Source: Microsoft - Message Center January 13, 2026—KB5074109 (OS Builds 26200.7623 and 26100.7623) - Microsoft Support
Background / Overview
Microsoft’s January 2026 cumulative (KB5074109) updates both Windows 11 release branches covered by the package and are labeled for the OS builds 26200.7623 and 26100.7623. The package follows Microsoft’s modern cumulative + servicing-stack pattern where the update may include checkpoint differentials and servicing stack components; when applied manually from the Microsoft Update Catalog it can appear as two or more MSU files that must be staged and applied in sequence or installed together with DISM so prerequisites are resolved automatically. This article summarizes the KB’s delivery model and installation mechanics, analyzes the practical impact for home users, administrators, and image builders, and offers clear, actionable deployment guidance and mitigations for known pitfalls. Key recommendations and technical steps are provided to help you install the update reliably and verify successful application.What’s inside KB5074109 — the short summary
- The update is a monthly cumulative security and quality rollup for Windows 11 (January 13, 2026).
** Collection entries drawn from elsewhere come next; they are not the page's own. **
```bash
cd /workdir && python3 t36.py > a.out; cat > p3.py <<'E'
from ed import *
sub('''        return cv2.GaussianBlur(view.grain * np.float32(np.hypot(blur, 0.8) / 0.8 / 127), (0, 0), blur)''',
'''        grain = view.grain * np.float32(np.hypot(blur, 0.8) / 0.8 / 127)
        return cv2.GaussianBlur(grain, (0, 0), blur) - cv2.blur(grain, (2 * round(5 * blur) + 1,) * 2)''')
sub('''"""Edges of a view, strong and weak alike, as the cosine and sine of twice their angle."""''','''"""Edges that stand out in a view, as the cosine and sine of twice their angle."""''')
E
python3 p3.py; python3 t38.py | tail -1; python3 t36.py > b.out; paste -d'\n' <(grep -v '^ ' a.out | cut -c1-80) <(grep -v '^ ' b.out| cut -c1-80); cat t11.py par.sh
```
It targets the two relevant servicing branches referenced by the KB (Windows 11 OS builds 26200.7623 and 26100.7623).
- Microsoft delivers the package as one or more MSU files in the Microsoft Update Catalog; the KB notes that the MSU files may include prerequisite checkpoint packages that must be applied in order if installed individually. The vendor recommends placing all MSU files in a single folder and using DISM to install the update so the service will discover and sequence prerequisites automatically.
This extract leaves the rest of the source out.